Chrozophoridin
- Names: IUPAC name 6′-hydroxy-4,4′-dimethoxy-1,1′-dimethyl-5′-{[3,4,5-trihydroxy-6-(hydroxymethyl)tetrahydro-2H-pyran-2-yl]oxy}-[3,3′-bipyridine]-2,2′,5,6(1H,1′H)-tetraone

Identifiers
- CAS Number: none;
- 3D model (JSmol): Interactive image;
- PubChem CID: 163190750;
- CompTox Dashboard (EPA): DTXSID001337058 ;

= Chrozophoridin =

Chrozophoridin is a chemical used as a dye.

It is derived from the plant Chrozophora tinctoria (commonly known as dyer's croton, giradol, or turnsole), which is a species native to the Mediterranean, the Middle East, India, Pakistan, and Central Asia.

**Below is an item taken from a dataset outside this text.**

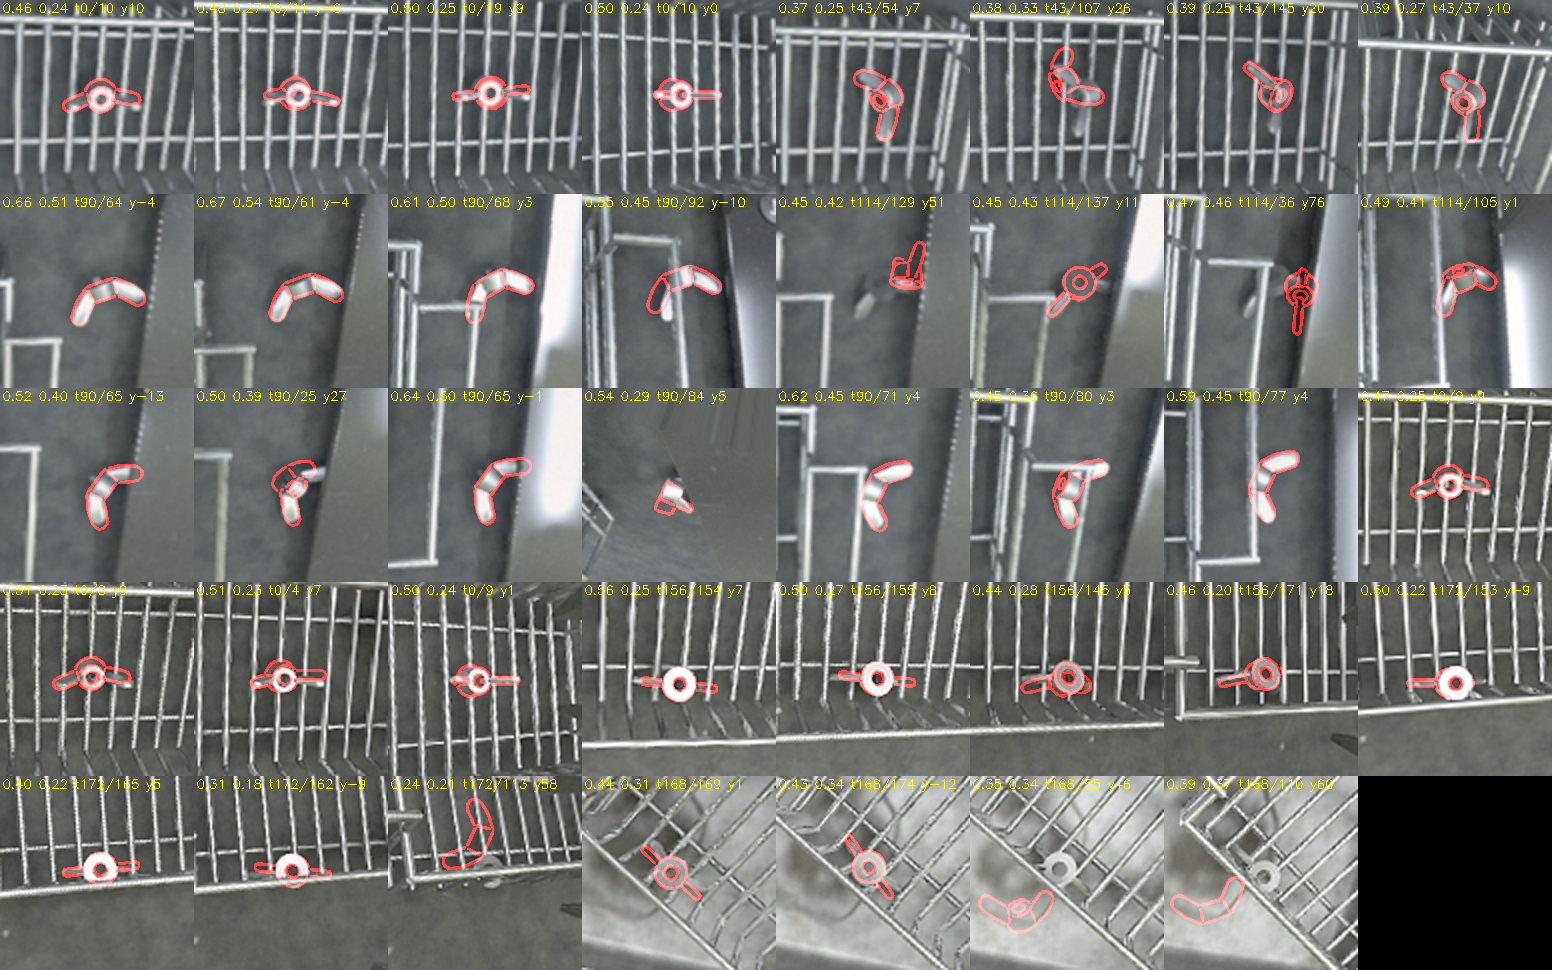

Chrozophora tinctoria produced the blue-purple colorant "turnsole" (also known as katasol or folium) used in medieval illuminated manuscripts and as a food colorant in Dutch cheese and certain liquors. The color comes from the plant's fruit, specifically its dry outer coat. The colorant is also obtained from the translucent sap contained in the plant cells when the leaves of the plant are broken off and exposed to the air. Different shades of blue and purple may also be obtained when the juice extracts are exposed to the vapors emitted from ammonia (NH_{3}), and which in France, during the late 19th century, was produced by applying fresh horse manure and urine to the fabric that was soaked with the plant extract. The plant has historically been used throughout the Levant to dye clothing. 100 kg of the plant produces 50 kg of sap, and with this quantity one is able to dye 25 kg of fabric rolls.

The chemical structure consists of a glucosyl derivative of a dimer of hermidin. The material exists as a mixture of two atropisomeric forms as a result of restricted rotation about the bond between the two hermidin rings.